The opener came at around the quarter hour mark. Matt Targett, reprogrammed it seems in his last 180 minutes, did well to control a Villa corner, before firing a low effort into the net. It was a cool finish from the full-back, whose demeanor and confidence were in desperate need of a boost.
Villa made chances too. John McGinn resembled more of the player who stands out for Scotland at international level. The former Hibs man was excellent and unlucky as well, seeing a fine effort curl just past the post as well as a cross almost turned into Palace’s own net.
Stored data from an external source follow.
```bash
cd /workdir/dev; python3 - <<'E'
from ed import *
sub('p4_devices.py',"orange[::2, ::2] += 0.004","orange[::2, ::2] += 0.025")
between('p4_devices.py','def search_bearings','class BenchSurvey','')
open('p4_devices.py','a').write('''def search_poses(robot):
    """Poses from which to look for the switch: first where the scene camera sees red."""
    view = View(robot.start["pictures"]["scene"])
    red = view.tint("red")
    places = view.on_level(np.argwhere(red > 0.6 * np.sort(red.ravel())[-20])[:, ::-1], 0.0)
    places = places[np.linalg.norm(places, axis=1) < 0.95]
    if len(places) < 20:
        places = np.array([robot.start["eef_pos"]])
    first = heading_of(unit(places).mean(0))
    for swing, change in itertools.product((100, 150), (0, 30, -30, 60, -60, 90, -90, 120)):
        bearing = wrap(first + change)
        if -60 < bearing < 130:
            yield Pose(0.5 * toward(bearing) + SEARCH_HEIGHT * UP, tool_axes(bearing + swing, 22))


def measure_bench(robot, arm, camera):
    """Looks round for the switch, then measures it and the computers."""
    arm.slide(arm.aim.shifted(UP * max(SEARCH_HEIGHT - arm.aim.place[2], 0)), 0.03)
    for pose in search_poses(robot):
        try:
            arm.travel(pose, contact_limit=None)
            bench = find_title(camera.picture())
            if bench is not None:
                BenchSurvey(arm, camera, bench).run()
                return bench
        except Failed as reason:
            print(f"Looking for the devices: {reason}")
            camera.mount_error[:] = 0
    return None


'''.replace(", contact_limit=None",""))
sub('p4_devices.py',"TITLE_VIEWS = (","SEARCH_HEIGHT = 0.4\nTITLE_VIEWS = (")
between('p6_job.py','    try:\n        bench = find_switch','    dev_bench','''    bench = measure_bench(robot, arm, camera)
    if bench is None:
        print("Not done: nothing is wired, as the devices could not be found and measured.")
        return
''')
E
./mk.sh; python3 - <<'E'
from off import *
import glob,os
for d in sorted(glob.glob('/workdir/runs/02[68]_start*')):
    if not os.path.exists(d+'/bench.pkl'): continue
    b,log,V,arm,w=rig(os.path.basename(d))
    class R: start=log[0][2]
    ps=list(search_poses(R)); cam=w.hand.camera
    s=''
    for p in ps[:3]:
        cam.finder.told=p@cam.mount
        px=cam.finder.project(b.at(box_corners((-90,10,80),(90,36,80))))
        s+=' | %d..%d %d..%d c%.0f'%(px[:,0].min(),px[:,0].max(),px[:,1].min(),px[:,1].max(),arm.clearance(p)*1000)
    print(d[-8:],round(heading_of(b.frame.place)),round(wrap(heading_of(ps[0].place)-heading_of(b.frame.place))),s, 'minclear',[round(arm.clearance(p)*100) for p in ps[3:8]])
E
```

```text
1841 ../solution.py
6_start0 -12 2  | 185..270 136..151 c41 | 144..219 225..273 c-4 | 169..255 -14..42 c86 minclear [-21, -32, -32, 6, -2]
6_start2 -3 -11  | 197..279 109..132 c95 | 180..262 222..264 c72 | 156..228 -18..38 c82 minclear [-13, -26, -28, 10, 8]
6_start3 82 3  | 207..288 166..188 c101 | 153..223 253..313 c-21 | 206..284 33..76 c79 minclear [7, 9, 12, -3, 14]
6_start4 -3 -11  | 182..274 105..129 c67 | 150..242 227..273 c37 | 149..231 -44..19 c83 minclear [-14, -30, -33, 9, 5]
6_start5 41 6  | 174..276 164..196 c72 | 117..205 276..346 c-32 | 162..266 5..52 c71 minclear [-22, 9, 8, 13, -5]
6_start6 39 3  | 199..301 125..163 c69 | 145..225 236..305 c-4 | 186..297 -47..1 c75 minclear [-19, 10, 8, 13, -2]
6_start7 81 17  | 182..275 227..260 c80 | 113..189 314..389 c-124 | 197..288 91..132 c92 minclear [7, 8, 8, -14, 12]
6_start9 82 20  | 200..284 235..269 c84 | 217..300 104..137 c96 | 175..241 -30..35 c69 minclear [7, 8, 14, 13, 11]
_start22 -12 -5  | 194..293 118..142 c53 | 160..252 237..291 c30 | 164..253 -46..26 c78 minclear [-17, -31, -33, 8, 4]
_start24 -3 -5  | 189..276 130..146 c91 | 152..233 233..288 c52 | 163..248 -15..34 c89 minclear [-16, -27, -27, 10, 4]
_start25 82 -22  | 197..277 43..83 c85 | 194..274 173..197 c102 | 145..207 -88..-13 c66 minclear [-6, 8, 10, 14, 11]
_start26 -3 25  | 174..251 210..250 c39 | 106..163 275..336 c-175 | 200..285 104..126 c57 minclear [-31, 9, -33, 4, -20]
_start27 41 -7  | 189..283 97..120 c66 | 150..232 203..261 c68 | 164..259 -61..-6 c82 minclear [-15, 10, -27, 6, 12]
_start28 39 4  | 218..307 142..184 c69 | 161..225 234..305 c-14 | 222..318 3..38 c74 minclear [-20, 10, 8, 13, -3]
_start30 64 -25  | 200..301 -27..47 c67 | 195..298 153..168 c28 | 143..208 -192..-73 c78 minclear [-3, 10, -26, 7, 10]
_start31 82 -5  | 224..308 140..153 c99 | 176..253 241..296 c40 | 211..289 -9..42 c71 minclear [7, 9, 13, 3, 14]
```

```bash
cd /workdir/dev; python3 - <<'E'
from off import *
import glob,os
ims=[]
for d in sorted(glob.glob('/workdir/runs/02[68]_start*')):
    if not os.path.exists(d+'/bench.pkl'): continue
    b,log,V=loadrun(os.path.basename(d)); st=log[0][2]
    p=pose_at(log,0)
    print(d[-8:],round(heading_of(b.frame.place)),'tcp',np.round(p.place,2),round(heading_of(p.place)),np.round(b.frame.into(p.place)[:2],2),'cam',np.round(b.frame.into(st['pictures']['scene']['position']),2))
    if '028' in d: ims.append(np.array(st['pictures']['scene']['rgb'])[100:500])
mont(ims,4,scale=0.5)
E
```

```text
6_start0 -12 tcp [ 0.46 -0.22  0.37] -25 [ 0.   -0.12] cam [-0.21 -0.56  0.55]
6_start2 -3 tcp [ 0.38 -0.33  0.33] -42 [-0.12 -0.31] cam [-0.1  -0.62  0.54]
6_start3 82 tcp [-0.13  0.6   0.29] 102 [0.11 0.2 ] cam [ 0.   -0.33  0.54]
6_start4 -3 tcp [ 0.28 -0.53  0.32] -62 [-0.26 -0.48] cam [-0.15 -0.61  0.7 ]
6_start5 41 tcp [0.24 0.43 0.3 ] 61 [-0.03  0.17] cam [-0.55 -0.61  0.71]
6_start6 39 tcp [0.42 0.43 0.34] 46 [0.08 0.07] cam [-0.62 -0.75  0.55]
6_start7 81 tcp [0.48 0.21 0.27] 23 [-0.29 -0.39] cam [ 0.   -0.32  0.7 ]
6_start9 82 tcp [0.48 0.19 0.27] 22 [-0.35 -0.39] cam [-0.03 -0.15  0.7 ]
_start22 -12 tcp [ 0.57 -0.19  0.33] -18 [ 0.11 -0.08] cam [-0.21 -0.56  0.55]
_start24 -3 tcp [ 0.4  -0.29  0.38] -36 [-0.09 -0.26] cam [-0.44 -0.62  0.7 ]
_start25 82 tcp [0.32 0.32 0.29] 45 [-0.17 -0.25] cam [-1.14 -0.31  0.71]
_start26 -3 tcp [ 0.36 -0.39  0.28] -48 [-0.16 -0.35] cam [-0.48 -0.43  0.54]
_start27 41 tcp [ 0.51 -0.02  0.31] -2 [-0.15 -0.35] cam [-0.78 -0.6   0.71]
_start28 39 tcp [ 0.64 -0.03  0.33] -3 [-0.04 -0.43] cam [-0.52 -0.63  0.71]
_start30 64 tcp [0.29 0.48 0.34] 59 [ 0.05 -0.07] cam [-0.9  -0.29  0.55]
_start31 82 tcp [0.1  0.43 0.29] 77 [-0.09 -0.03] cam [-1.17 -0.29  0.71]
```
There were two possible penalty shouts for Watkins also. The first looked soft, but a second was waved away without much thought by a referee appearing out of his depth for much of the encounter.
The second period produced an inevitable response from the home size. The return of Eze after a long absence suggested that the familiar script might play out as Palace grew into the game.
A heart-stopping moment came as Douglas Luiz, barely on the pitch for a few minutes was show a hasty red for a 50/50 challenge. A VAR review showed little of note, with the referee choosing to react the the Brazilian’s high boot rather than the tackle itself. For good measure, and to guarantee a rise in blood pressure, the official showed the red once more, before brandishing a yellow instead.
The winner came courtesy of a sublime counter.
Buendia was the magician, swifly moving the ball before receiving it back. The Argentine playmaker then fooled everyone, cutting a perfect ball into the path of El Ghazi. El Ghazi steadied, before rolling a ball to the feet of the Scot, who curled a fine finish beyond the helpless ‘keeper.
Palace were afford a late consolation to ensure our attention into the depths of injury time, but the history books will only record this as a deserved Villa victory at Selhurst Park.